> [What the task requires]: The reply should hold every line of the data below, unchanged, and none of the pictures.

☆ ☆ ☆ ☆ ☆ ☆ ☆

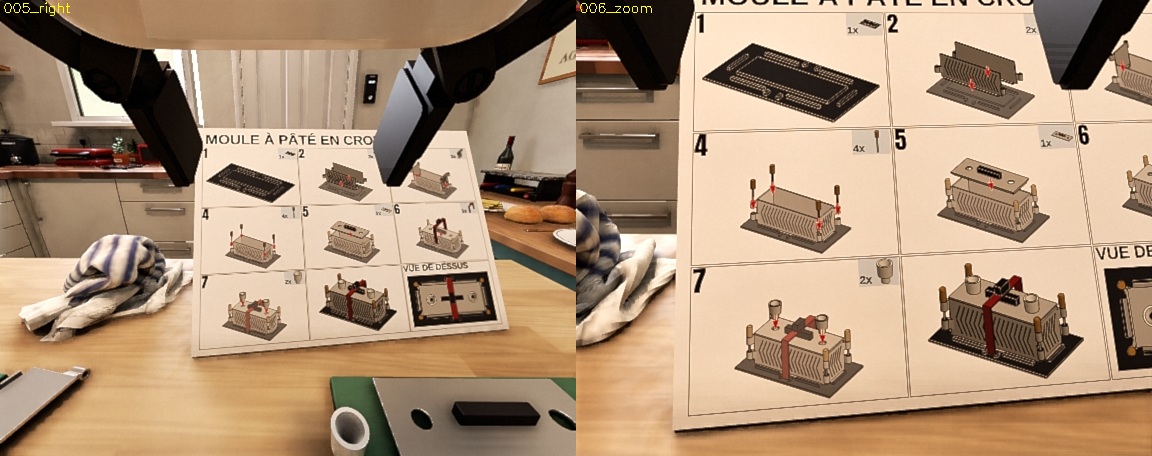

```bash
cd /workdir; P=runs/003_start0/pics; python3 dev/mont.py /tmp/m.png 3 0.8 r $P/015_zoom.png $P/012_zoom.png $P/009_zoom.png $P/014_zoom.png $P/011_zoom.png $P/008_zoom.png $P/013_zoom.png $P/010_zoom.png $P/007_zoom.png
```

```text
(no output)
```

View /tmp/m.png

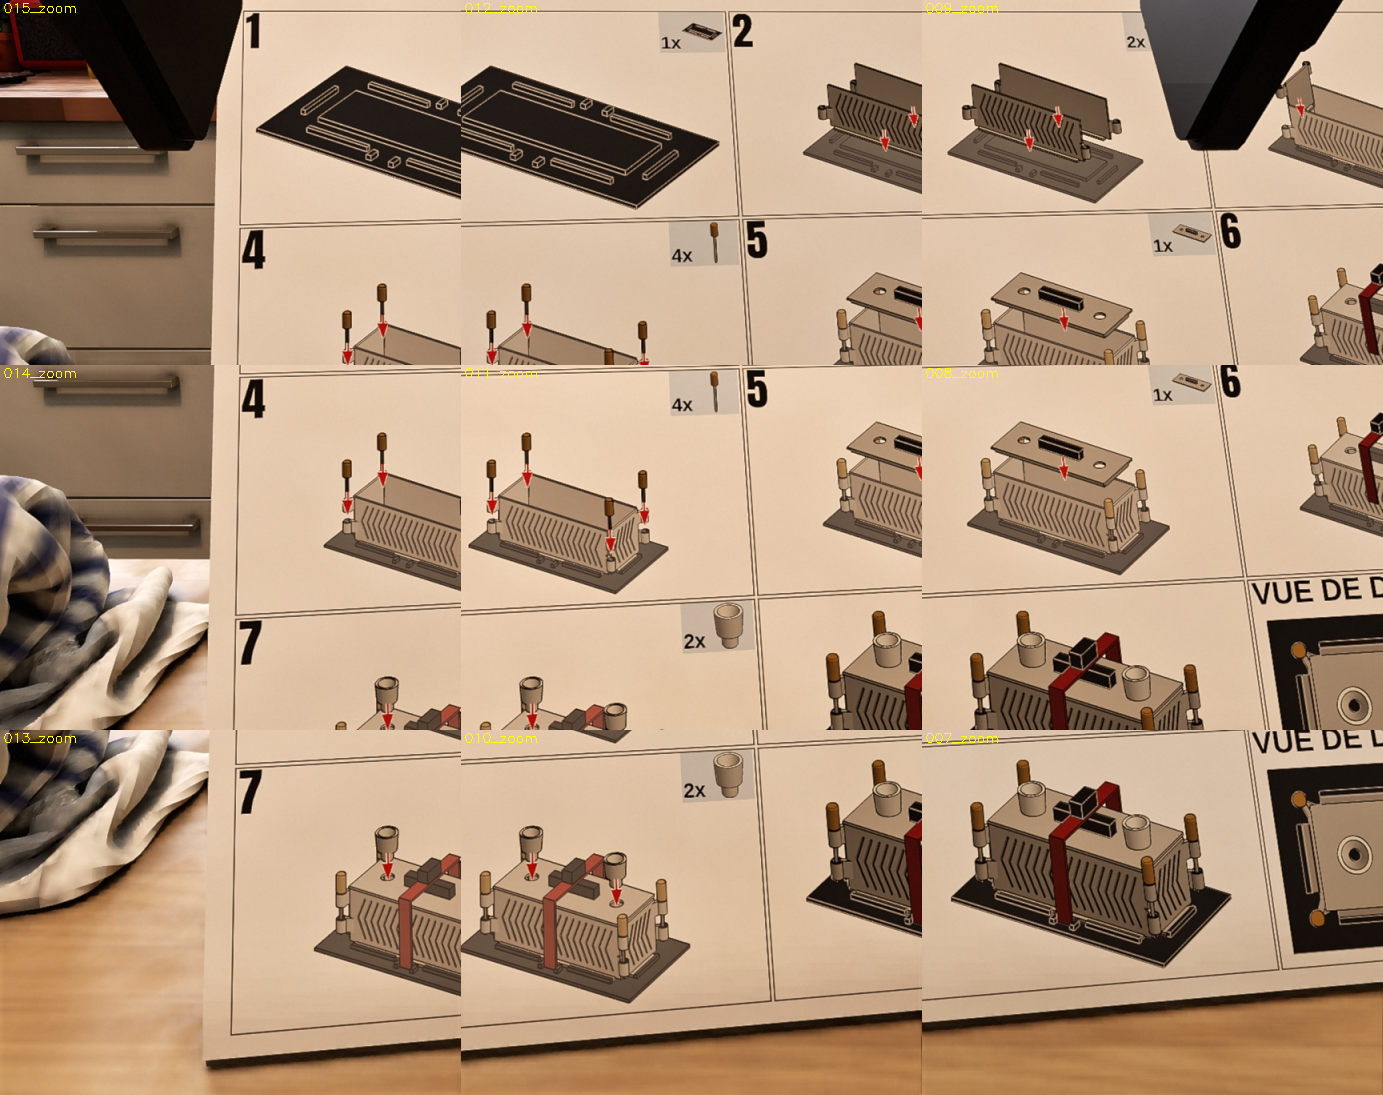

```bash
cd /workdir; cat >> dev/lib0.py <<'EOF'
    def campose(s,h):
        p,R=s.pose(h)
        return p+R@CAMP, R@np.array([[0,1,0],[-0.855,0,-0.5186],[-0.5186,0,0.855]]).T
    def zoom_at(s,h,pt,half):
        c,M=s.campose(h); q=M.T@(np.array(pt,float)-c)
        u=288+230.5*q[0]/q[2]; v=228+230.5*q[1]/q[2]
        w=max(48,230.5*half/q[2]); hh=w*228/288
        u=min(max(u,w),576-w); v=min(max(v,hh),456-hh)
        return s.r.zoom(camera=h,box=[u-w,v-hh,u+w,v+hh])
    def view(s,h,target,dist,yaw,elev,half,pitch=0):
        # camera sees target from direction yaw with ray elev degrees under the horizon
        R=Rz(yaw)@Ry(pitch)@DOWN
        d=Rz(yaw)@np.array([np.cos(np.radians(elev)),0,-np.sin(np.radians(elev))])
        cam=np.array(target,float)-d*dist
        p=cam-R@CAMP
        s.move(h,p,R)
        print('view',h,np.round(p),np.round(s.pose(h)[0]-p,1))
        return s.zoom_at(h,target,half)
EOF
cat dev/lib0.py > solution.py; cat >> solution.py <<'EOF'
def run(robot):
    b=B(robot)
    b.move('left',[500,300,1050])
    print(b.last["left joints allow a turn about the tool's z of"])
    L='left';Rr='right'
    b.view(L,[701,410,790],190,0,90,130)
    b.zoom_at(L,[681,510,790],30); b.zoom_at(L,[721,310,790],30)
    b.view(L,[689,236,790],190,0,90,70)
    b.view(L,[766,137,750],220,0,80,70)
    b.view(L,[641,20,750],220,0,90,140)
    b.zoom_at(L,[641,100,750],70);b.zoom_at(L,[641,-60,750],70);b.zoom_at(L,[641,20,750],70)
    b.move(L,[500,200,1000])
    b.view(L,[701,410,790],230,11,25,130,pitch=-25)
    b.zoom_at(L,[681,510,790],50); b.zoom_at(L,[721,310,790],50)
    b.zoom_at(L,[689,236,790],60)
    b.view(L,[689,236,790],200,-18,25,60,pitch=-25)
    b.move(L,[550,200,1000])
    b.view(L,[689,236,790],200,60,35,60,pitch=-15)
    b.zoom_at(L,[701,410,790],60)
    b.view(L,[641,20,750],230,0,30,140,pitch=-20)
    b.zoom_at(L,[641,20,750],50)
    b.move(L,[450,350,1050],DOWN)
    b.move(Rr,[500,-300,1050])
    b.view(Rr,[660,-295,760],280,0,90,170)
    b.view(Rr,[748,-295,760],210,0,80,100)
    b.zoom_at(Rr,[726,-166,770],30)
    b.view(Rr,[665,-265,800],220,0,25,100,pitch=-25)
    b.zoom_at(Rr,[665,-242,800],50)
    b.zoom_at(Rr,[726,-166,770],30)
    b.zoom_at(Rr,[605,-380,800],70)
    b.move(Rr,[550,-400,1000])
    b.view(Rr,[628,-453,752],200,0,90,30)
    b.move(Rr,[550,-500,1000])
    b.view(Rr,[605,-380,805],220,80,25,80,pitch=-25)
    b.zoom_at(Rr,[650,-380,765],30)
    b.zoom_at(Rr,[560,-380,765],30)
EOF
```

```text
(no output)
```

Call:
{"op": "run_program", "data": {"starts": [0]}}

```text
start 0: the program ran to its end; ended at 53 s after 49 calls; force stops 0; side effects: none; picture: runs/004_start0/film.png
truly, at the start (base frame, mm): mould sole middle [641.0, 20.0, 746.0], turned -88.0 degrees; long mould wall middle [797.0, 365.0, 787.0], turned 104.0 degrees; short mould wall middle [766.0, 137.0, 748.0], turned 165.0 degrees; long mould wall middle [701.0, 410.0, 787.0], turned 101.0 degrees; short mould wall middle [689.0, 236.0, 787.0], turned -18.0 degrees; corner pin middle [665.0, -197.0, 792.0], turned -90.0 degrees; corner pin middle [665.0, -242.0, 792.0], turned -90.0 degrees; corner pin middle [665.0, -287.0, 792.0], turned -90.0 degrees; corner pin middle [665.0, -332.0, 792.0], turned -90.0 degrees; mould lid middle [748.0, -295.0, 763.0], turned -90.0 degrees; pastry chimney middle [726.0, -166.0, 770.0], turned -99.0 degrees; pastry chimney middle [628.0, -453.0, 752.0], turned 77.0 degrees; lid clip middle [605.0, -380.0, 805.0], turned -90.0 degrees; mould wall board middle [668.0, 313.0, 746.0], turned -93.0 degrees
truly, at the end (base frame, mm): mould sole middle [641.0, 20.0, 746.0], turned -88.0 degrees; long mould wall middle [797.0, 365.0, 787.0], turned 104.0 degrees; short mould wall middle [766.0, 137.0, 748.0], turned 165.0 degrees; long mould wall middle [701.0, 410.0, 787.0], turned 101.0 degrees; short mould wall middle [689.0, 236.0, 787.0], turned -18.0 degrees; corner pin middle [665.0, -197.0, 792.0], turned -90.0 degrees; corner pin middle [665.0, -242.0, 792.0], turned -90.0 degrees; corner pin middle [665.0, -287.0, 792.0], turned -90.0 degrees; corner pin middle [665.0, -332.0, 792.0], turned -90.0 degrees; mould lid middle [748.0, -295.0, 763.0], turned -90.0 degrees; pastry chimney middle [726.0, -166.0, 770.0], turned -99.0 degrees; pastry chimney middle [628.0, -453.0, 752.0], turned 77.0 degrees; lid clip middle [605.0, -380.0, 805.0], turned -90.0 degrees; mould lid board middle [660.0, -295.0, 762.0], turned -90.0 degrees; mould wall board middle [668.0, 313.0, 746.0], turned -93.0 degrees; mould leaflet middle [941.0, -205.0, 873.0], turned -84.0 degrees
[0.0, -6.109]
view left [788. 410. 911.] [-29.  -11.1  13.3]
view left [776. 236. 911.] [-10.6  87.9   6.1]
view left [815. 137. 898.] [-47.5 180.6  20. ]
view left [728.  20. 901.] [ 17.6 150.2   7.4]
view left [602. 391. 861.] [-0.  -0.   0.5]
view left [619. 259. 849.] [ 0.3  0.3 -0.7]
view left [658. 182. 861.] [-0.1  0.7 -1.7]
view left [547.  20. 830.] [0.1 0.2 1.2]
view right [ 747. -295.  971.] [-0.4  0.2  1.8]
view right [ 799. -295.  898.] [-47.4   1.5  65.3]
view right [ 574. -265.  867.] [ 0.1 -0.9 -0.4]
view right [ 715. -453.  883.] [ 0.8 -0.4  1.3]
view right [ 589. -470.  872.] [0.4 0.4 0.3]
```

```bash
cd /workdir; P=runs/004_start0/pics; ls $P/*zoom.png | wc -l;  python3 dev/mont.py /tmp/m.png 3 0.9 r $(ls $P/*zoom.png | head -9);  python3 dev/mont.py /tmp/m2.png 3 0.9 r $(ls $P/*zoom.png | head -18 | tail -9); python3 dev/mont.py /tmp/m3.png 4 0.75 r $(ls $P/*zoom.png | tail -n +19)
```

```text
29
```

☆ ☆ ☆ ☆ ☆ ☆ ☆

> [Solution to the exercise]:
```bash
cd /workdir; P=runs/003_start0/pics; python3 dev/mont.py /tmp/m.png 3 0.8 r $P/015_zoom.png $P/012_zoom.png $P/009_zoom.png $P/014_zoom.png $P/011_zoom.png $P/008_zoom.png $P/013_zoom.png $P/010_zoom.png $P/007_zoom.png
```

```text
(no output)
```

View /tmp/m.png


```bash
cd /workdir; cat >> dev/lib0.py <<'EOF'
    def campose(s,h):
        p,R=s.pose(h)
        return p+R@CAMP, R@np.array([[0,1,0],[-0.855,0,-0.5186],[-0.5186,0,0.855]]).T
    def zoom_at(s,h,pt,half):
        c,M=s.campose(h); q=M.T@(np.array(pt,float)-c)
        u=288+230.5*q[0]/q[2]; v=228+230.5*q[1]/q[2]
        w=max(48,230.5*half/q[2]); hh=w*228/288
        u=min(max(u,w),576-w); v=min(max(v,hh),456-hh)
        return s.r.zoom(camera=h,box=[u-w,v-hh,u+w,v+hh])
    def view(s,h,target,dist,yaw,elev,half,pitch=0):
        # camera sees target from direction yaw with ray elev degrees under the horizon
        R=Rz(yaw)@Ry(pitch)@DOWN
        d=Rz(yaw)@np.array([np.cos(np.radians(elev)),0,-np.sin(np.radians(elev))])
        cam=np.array(target,float)-d*dist
        p=cam-R@CAMP
        s.move(h,p,R)
        print('view',h,np.round(p),np.round(s.pose(h)[0]-p,1))
        return s.zoom_at(h,target,half)
EOF
cat dev/lib0.py > solution.py; cat >> solution.py <<'EOF'
def run(robot):
    b=B(robot)
    b.move('left',[500,300,1050])
    print(b.last["left joints allow a turn about the tool's z of"])
    L='left';Rr='right'
    b.view(L,[701,410,790],190,0,90,130)
    b.zoom_at(L,[681,510,790],30); b.zoom_at(L,[721,310,790],30)
    b.view(L,[689,236,790],190,0,90,70)
    b.view(L,[766,137,750],220,0,80,70)
    b.view(L,[641,20,750],220,0,90,140)
    b.zoom_at(L,[641,100,750],70);b.zoom_at(L,[641,-60,750],70);b.zoom_at(L,[641,20,750],70)
    b.move(L,[500,200,1000])
    b.view(L,[701,410,790],230,11,25,130,pitch=-25)
    b.zoom_at(L,[681,510,790],50); b.zoom_at(L,[721,310,790],50)
    b.zoom_at(L,[689,236,790],60)
    b.view(L,[689,236,790],200,-18,25,60,pitch=-25)
    b.move(L,[550,200,1000])
    b.view(L,[689,236,790],200,60,35,60,pitch=-15)
    b.zoom_at(L,[701,410,790],60)
    b.view(L,[641,20,750],230,0,30,140,pitch=-20)
    b.zoom_at(L,[641,20,750],50)
    b.move(L,[450,350,1050],DOWN)
    b.move(Rr,[500,-300,1050])
    b.view(Rr,[660,-295,760],280,0,90,170)
    b.view(Rr,[748,-295,760],210,0,80,100)
    b.zoom_at(Rr,[726,-166,770],30)
    b.view(Rr,[665,-265,800],220,0,25,100,pitch=-25)
    b.zoom_at(Rr,[665,-242,800],50)
    b.zoom_at(Rr,[726,-166,770],30)
    b.zoom_at(Rr,[605,-380,800],70)
    b.move(Rr,[550,-400,1000])
    b.view(Rr,[628,-453,752],200,0,90,30)
    b.move(Rr,[550,-500,1000])
    b.view(Rr,[605,-380,805],220,80,25,80,pitch=-25)
    b.zoom_at(Rr,[650,-380,765],30)
    b.zoom_at(Rr,[560,-380,765],30)
EOF
```

```text
(no output)
```

Call:
{"op": "run_program", "data": {"starts": [0]}}

```text
start 0: the program ran to its end; ended at 53 s after 49 calls; force stops 0; side effects: none; picture: runs/004_start0/film.png
truly, at the start (base frame, mm): mould sole middle [641.0, 20.0, 746.0], turned -88.0 degrees; long mould wall middle [797.0, 365.0, 787.0], turned 104.0 degrees; short mould wall middle [766.0, 137.0, 748.0], turned 165.0 degrees; long mould wall middle [701.0, 410.0, 787.0], turned 101.0 degrees; short mould wall middle [689.0, 236.0, 787.0], turned -18.0 degrees; corner pin middle [665.0, -197.0, 792.0], turned -90.0 degrees; corner pin middle [665.0, -242.0, 792.0], turned -90.0 degrees; corner pin middle [665.0, -287.0, 792.0], turned -90.0 degrees; corner pin middle [665.0, -332.0, 792.0], turned -90.0 degrees; mould lid middle [748.0, -295.0, 763.0], turned -90.0 degrees; pastry chimney middle [726.0, -166.0, 770.0], turned -99.0 degrees; pastry chimney middle [628.0, -453.0, 752.0], turned 77.0 degrees; lid clip middle [605.0, -380.0, 805.0], turned -90.0 degrees; mould wall board middle [668.0, 313.0, 746.0], turned -93.0 degrees
truly, at the end (base frame, mm): mould sole middle [641.0, 20.0, 746.0], turned -88.0 degrees; long mould wall middle [797.0, 365.0, 787.0], turned 104.0 degrees; short mould wall middle [766.0, 137.0, 748.0], turned 165.0 degrees; long mould wall middle [701.0, 410.0, 787.0], turned 101.0 degrees; short mould wall middle [689.0, 236.0, 787.0], turned -18.0 degrees; corner pin middle [665.0, -197.0, 792.0], turned -90.0 degrees; corner pin middle [665.0, -242.0, 792.0], turned -90.0 degrees; corner pin middle [665.0, -287.0, 792.0], turned -90.0 degrees; corner pin middle [665.0, -332.0, 792.0], turned -90.0 degrees; mould lid middle [748.0, -295.0, 763.0], turned -90.0 degrees; pastry chimney middle [726.0, -166.0, 770.0], turned -99.0 degrees; pastry chimney middle [628.0, -453.0, 752.0], turned 77.0 degrees; lid clip middle [605.0, -380.0, 805.0], turned -90.0 degrees; mould lid board middle [660.0, -295.0, 762.0], turned -90.0 degrees; mould wall board middle [668.0, 313.0, 746.0], turned -93.0 degrees; mould leaflet middle [941.0, -205.0, 873.0], turned -84.0 degrees
[0.0, -6.109]
view left [788. 410. 911.] [-29.  -11.1  13.3]
view left [776. 236. 911.] [-10.6  87.9   6.1]
view left [815. 137. 898.] [-47.5 180.6  20. ]
view left [728.  20. 901.] [ 17.6 150.2   7.4]
view left [602. 391. 861.] [-0.  -0.   0.5]
view left [619. 259. 849.] [ 0.3  0.3 -0.7]
view left [658. 182. 861.] [-0.1  0.7 -1.7]
view left [547.  20. 830.] [0.1 0.2 1.2]
view right [ 747. -295.  971.] [-0.4  0.2  1.8]
view right [ 799. -295.  898.] [-47.4   1.5  65.3]
view right [ 574. -265.  867.] [ 0.1 -0.9 -0.4]
view right [ 715. -453.  883.] [ 0.8 -0.4  1.3]
view right [ 589. -470.  872.] [0.4 0.4 0.3]
```

```bash
cd /workdir; P=runs/004_start0/pics; ls $P/*zoom.png | wc -l;  python3 dev/mont.py /tmp/m.png 3 0.9 r $(ls $P/*zoom.png | head -9);  python3 dev/mont.py /tmp/m2.png 3 0.9 r $(ls $P/*zoom.png | head -18 | tail -9); python3 dev/mont.py /tmp/m3.png 4 0.75 r $(ls $P/*zoom.png | tail -n +19)
```

```text
29
```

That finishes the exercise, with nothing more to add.